La semaine dernière nous évoquions une incroyable erreur dans une usine de Baltimore qui a conduit à la perte de 15 millions de doses de vaccin Johnson & Johnson. Une information révélée par le New York Times qui pousse aujourd’hui son enquête et met en lumière des méthodes très limites. De quoi inquiéter pour d’autres doses de vaccin.

"Emergent" est une entreprise spécialisée dans la production de vaccins. Dans son usine de Baltimore, elle fabrique les vaccins de Johnson & Johnson et AstraZeneca : les technologies sont similaires, via un vecteur viral qui une fois dans notre corps va attaquer le virus. En février, des employés ont, sans s’en rendre compte, contaminé le vecteur viral de Johnson & Johnson avec celui d'AstraZeneca.

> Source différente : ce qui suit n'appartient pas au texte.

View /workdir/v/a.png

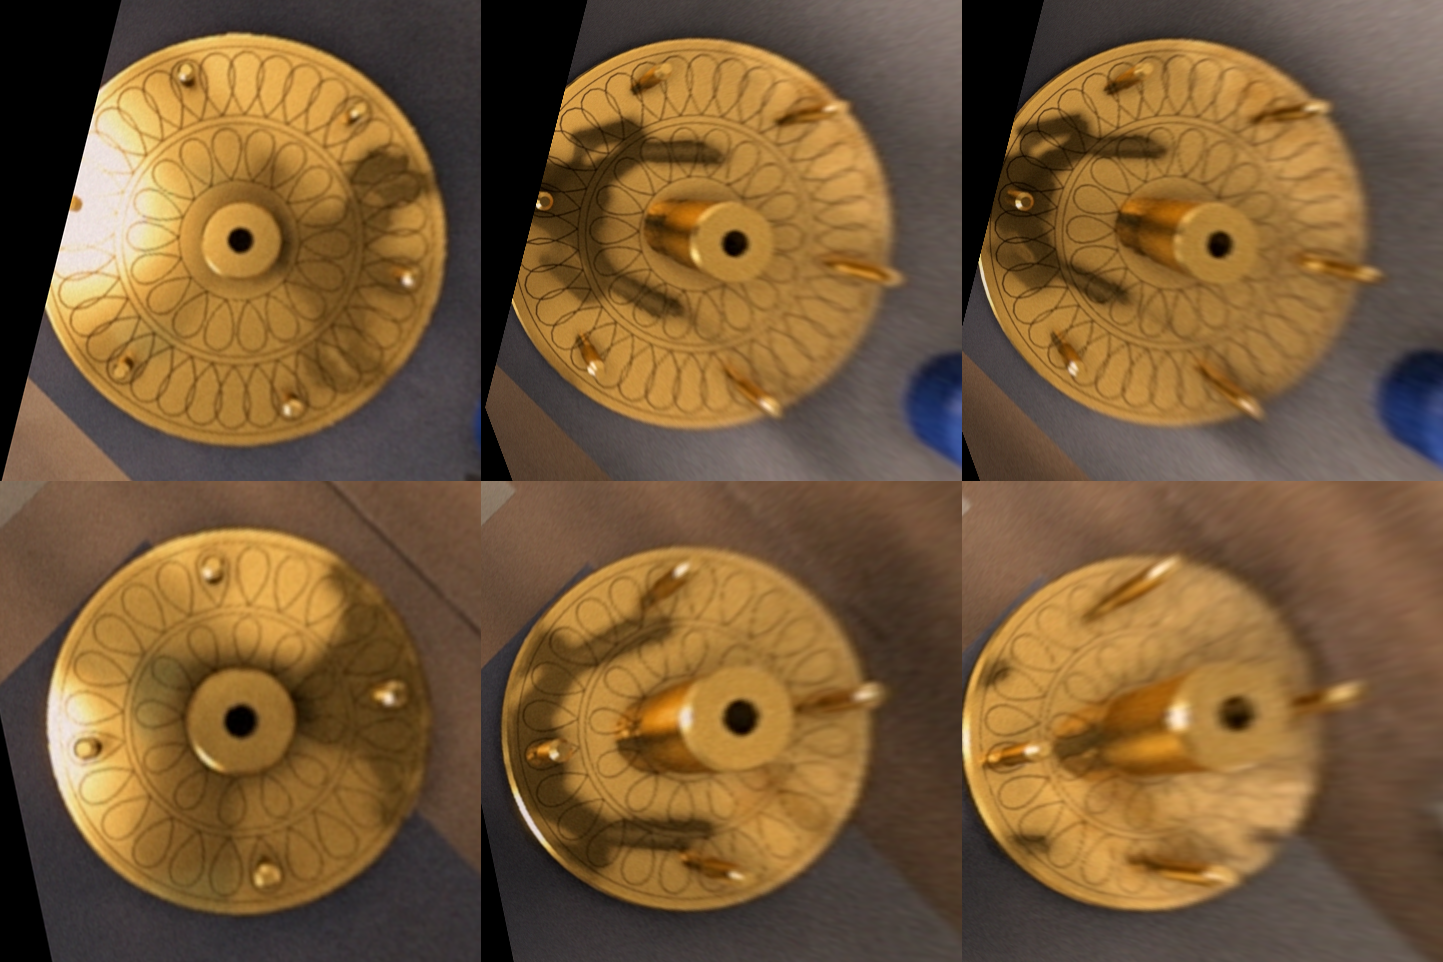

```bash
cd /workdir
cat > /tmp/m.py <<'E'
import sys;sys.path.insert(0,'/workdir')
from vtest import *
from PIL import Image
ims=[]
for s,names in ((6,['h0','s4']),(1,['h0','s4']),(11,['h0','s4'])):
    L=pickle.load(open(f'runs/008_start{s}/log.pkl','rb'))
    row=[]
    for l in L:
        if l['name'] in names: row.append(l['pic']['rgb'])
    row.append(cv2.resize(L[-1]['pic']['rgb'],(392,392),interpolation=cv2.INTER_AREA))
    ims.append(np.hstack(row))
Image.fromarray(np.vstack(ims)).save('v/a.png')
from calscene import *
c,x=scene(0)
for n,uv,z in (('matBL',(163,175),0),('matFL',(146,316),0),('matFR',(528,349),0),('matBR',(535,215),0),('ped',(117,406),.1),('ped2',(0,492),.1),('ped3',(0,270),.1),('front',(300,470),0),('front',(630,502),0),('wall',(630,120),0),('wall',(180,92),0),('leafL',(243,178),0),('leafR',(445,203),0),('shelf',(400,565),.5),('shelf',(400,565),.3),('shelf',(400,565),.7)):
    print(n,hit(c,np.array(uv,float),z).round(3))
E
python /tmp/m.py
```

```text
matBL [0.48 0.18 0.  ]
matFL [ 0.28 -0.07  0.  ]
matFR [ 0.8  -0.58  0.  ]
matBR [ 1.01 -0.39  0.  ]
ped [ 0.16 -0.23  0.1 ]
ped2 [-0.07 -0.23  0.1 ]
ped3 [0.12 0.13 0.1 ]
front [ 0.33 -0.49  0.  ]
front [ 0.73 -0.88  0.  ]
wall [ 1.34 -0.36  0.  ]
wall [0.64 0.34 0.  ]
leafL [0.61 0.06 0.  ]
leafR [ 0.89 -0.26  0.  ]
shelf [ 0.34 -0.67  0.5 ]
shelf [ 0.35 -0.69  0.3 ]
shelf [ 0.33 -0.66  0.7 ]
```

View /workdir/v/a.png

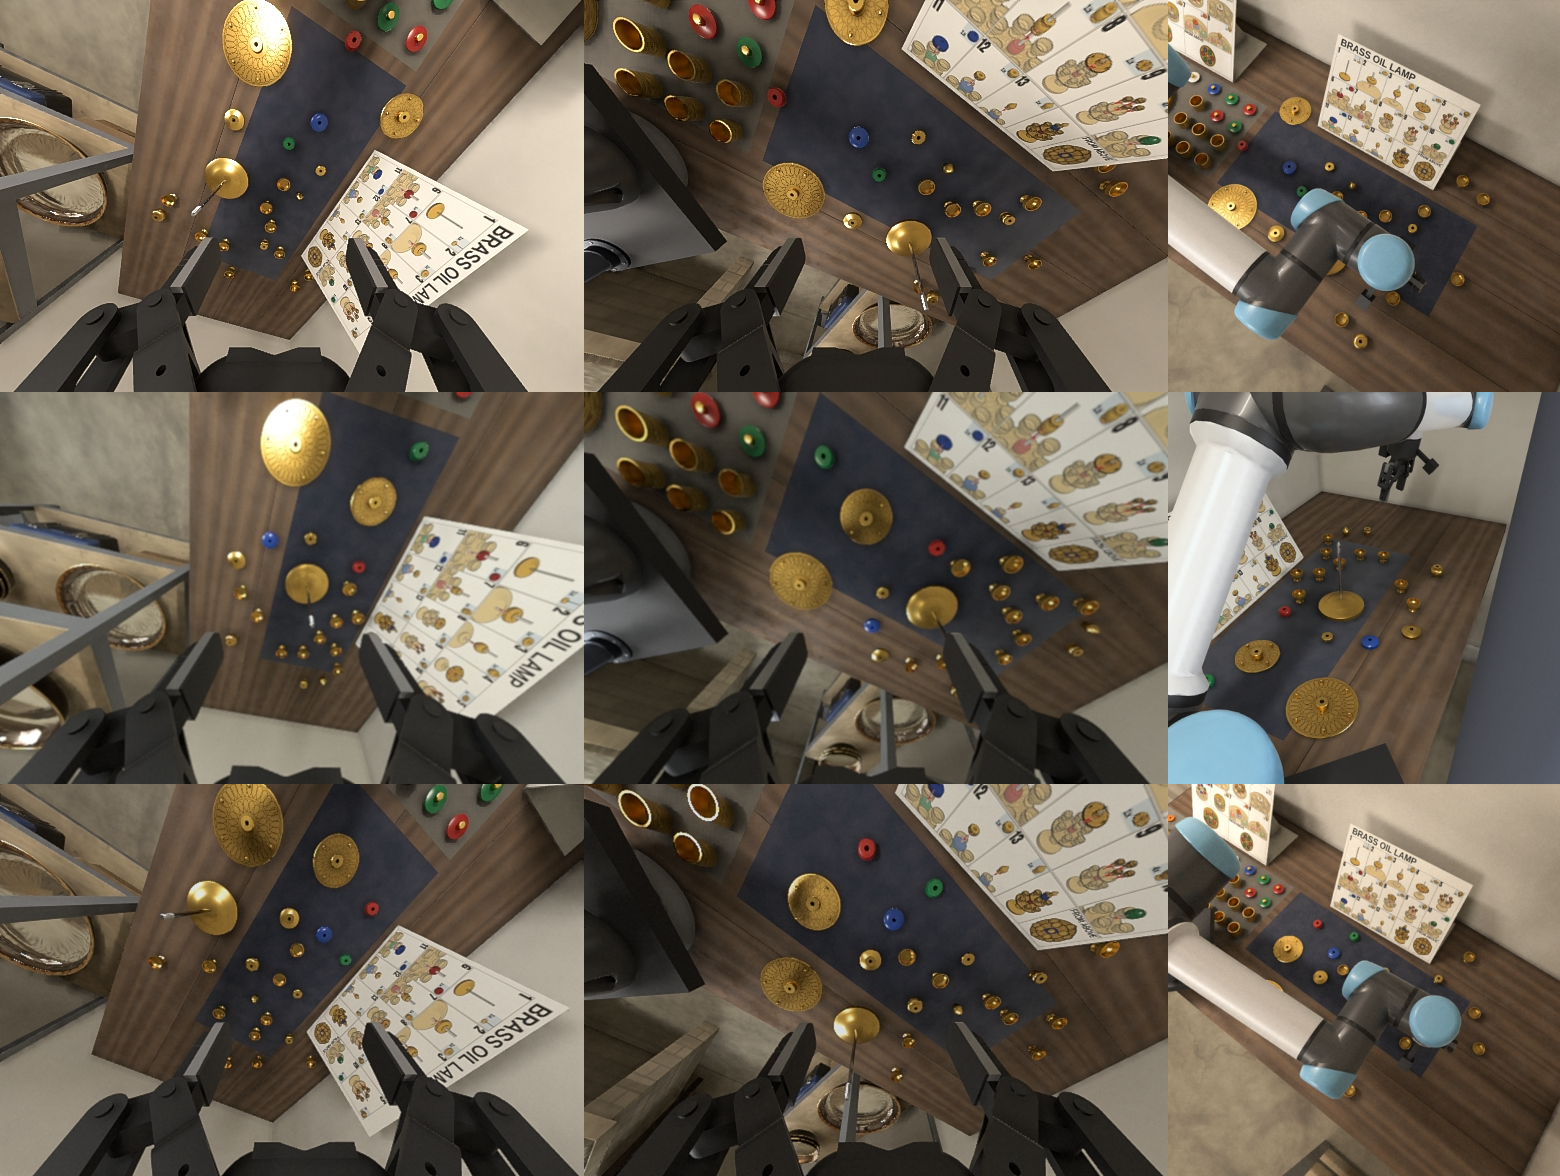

L'erreur a été réalisée lors de l'un des derniers contrôles avant la mise sur le marché : Johnson & Johnson échantillonne un lot de 13 à 15 millions de doses de vaccin pour en vérifier la pureté. Ce que le quotidien new-yorkais révèle en plus aujourd'hui, c’est qu’entre octobre et janvier, Emergent aurait jeté cinq lots de vaccins AstraZeneca (entre 10 et 15 millions de doses) en raison d'une autre suspicion de contamination.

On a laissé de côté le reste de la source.